Где-то в конце 1940-х или начале 1950-х годов в одном из лагерей на Северном Урале отбывал свой срок заключенный по фамилии Павлов. За что он попал в лагерь, я ни разу ни от кого не слышал. Кем он был на воле — говорили всякое: бывший офицер милиции, бывший фронтовой разведчик, десантник-смертник и даже шпион и диверсант.
В лагере Павлов работал в бригаде на прорубке просек в тайге. Обычно такие бригады маленькие: от семи до пятнадцати человек. И конвоирует такую бригаду один или два солдата. И вот этот Павлов, ни с кем из бригадников не сговариваясь, один разоружил конвой и забрал оружие.
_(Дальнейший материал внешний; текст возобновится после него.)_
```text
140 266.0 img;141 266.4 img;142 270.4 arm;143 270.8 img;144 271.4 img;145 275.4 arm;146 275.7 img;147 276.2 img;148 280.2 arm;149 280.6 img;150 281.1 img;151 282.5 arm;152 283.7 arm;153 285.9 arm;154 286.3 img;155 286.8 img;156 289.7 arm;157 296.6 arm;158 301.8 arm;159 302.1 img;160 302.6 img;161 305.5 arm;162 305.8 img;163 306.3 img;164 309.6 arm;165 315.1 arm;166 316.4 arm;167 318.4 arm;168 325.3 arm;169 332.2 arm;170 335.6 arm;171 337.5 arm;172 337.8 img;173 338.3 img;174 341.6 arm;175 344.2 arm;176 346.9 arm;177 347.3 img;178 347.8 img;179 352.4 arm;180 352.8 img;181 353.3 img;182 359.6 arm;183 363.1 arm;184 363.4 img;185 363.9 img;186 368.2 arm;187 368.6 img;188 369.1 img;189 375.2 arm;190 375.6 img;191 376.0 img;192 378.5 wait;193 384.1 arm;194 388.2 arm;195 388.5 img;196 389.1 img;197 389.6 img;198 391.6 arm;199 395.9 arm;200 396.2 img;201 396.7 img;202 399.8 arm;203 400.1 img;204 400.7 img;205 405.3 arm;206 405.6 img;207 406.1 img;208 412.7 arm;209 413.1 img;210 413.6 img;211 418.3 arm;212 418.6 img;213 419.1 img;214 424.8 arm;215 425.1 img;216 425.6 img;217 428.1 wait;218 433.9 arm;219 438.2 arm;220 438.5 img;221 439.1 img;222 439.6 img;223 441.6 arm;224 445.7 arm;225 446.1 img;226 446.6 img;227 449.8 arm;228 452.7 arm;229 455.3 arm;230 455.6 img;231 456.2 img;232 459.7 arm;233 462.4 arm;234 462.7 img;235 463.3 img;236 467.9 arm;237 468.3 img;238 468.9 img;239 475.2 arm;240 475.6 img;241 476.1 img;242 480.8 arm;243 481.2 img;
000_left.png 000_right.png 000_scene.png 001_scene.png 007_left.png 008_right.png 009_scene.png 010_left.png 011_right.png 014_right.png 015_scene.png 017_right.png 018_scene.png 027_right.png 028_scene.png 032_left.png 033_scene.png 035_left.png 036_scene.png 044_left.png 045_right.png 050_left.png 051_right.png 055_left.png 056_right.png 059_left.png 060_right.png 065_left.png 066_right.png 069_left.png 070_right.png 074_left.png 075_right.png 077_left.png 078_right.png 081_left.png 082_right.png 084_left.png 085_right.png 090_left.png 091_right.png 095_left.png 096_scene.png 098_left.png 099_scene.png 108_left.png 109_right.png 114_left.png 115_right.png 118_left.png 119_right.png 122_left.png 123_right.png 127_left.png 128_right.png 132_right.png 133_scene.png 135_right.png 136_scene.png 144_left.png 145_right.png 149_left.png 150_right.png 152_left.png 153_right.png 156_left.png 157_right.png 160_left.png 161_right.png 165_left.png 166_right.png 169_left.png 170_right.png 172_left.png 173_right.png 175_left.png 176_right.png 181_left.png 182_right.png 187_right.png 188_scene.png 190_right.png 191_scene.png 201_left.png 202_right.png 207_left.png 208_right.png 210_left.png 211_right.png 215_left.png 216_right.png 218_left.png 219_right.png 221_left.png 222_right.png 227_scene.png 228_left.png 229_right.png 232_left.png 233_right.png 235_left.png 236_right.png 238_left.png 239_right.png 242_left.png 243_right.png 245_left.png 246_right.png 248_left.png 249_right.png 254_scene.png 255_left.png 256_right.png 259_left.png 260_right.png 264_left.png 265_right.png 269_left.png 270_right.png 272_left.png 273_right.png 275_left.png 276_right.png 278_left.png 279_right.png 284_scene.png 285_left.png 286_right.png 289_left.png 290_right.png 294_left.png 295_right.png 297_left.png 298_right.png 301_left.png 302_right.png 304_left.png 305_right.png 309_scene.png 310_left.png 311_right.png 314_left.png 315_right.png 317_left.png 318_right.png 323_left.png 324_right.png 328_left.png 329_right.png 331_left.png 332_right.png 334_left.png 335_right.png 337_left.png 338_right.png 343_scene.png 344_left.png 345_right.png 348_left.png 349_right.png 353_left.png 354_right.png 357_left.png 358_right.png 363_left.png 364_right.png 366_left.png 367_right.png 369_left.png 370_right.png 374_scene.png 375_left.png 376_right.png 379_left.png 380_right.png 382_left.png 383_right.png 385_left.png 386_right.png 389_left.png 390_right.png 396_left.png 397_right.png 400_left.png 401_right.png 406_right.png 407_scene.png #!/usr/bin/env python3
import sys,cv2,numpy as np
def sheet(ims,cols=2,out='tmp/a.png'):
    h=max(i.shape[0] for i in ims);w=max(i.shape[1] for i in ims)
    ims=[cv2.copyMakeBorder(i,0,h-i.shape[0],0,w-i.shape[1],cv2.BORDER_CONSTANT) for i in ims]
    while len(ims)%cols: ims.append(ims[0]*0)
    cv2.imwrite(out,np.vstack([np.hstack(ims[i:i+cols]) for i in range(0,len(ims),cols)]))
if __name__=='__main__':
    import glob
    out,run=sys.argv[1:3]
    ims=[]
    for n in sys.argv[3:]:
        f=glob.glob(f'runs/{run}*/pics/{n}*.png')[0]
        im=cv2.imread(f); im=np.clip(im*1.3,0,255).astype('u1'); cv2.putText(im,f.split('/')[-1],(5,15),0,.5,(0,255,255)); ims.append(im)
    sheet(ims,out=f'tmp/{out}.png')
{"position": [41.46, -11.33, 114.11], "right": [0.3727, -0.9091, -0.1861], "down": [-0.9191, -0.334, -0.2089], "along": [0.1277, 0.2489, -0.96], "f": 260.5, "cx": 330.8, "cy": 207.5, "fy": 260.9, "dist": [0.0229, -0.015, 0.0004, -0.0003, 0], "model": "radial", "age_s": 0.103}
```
Вооружившись не то карабином, не то автоматом, он спросил бригаду: кто пойдет со мной? Но никто не решился. Только самый молодой бригадник-малолетка присоединился к нему (малолетка — зэк, только что переведенный из колонии для несовершеннолетних в колонию для взрослых). И они вдвоем ушли в тайгу, оставив бригаду. Они не просто ушли в побег, а стали ходить вокруг лагерей и убивать охранников. Охранники окрестных лагерей, а вслед за ними и местное население были охвачены паникой. Павлов наводил ужас в округе. Оно и понятно: много может сделать даже один человек, если он хорошо вооружен и на всё решился. Тайга огромна, и укрыться в ней всегда легко. К тому же у Павлова было всегдашнее преимущество беглеца: у него в этом море тайги тысячи дорог, у его преследователей — одна-единственная.